Значительно возросло количество разбойных нападений на граждан и хулиганских выходок. С наступлением темноты в московских дворах ходить по одиночке было крайне опасно: можно было легко нарваться на грабителей. Причем, острый дефицит продуктов и предметов первого потребления вынуждал совершать преступления корыстной направленности даже тех, кто в иные годы никогда не встал бы на путь криминала.
Настоящий бич Москвы первых послевоенных лет – кражи денег и продуктовых карточек. Помните знаменитую сцену из телефильма «Место встречи изменить нельзя», где вор-рецидивист Костя Сапрыкин по кличке Кирпич подрезал сумочку у гражданки в трамвае и попытался стащить кошелек? Таких Кирпичей в те годы в Москве развелось немало. Ситуацию осложняли и явные пробелы в тогдашнем советском законодательстве. Уголовный кодекс сурово карал расхитителей социалистической собственности, зато крайне лояльно относился к тем, кто посягал на имущество граждан. За кражи личного имущества УК РСФСР, например, предусматривал наказание до… одного года лишения свободы. Разумеется, столь смешные санкции вряд ли могли кого-нибудь остановить, особенно в условиях всеобщего голода и нищеты.
Руководство НКВД неоднократно предлагало увеличить наказание за кражи – хотя бы до трех лет. И только в 1947 году милицию услышали: 4 июня Президиум Верховного Совета СССР принял указы, предусматривавшие значительное ужесточение наказания за посягательства на имущество граждан. Так, за кражу отныне предусматривалось наказание в виде заключения в лагерь на срок до шести лет. Если кража была совершена в составе преступной группы или повторно, то срок заключения возрастал до десяти лет. А за разбой, то есть за нападение с целью завладения чужим имуществом, соединенное с насилием или угрозой насилия, и вовсе можно было загреметь за колючую проволоку на срок до пятнадцати лет.
Неудивительно, что после принятия июньских указов волна краж резко пошла на спад. Если в 1947-м в целом по стране за кражи было привлечено к уголовной ответственности свыше полумиллиона человек, то в следующем году – уже вдвое меньше.

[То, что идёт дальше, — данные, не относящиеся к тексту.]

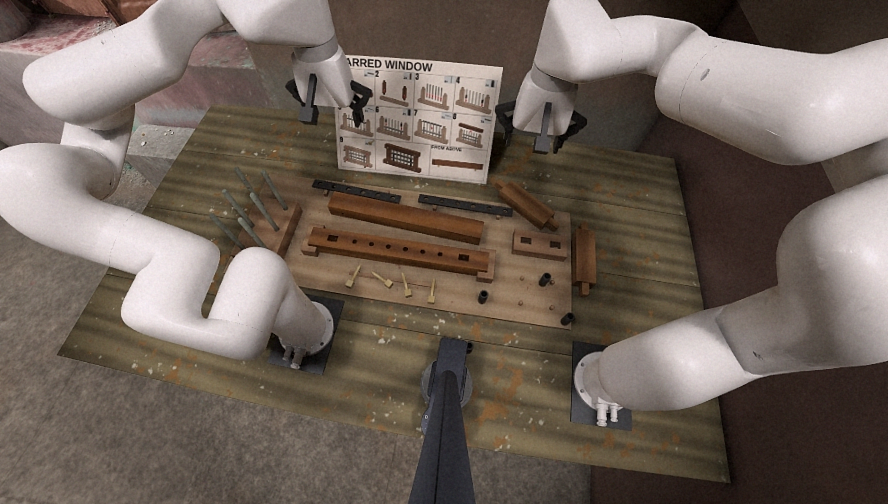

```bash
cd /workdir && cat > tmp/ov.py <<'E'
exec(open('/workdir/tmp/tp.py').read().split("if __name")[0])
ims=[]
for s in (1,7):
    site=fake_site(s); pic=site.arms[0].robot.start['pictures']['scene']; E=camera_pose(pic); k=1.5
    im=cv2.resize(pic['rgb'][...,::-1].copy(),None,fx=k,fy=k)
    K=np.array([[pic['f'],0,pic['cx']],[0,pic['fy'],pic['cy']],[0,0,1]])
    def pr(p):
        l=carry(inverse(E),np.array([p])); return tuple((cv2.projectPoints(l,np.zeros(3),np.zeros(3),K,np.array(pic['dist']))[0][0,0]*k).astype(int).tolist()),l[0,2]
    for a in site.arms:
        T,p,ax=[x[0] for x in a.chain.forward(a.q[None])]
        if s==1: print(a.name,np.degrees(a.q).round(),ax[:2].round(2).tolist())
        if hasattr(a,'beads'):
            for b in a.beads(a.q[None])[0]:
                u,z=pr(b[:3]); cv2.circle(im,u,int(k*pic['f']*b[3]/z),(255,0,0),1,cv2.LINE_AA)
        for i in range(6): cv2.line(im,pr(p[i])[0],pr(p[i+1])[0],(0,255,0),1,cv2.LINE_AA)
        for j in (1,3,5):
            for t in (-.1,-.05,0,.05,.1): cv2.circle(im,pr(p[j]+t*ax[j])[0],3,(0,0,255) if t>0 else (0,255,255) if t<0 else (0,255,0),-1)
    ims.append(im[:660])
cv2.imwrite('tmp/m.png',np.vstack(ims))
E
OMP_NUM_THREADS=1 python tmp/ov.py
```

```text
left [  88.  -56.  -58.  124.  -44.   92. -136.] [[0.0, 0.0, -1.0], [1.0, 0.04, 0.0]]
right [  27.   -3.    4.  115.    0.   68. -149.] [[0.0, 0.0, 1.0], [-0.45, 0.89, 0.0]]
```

Но это случится чуть позже. А пока, в первые послевоенные годы, милиция Москвы явно не справлялась с валом преступности. И если в военные годы граждане в целом относились к этому терпимо, понимая, что основные силы государства направлены на борьбу с внешним врагом, то по окончании войны в обществе росло глухое недовольство, временами переходящее в открытую критику правоохранительных органов. Аналитики НКВД, внимательно следившие за настроениями в обществе, к концу 1945 года стали фиксировать все более откровенные высказывания москвичей относительно криминогенной ситуации в городе и бездействия милиции. Рабочие столичных заводов и в частных беседах, и на собраниях выражали откровенное недовольство недостаточными мерами борьбы с ворами и хулиганами. Причем, иногда не стеснялись в выражениях. Так, один из рабочих фабрики «Гознак», участник Великой Отечественной войны, заявил, что сейчас, в мирное время, он опасается за свою жизнь больше, чем на фронте.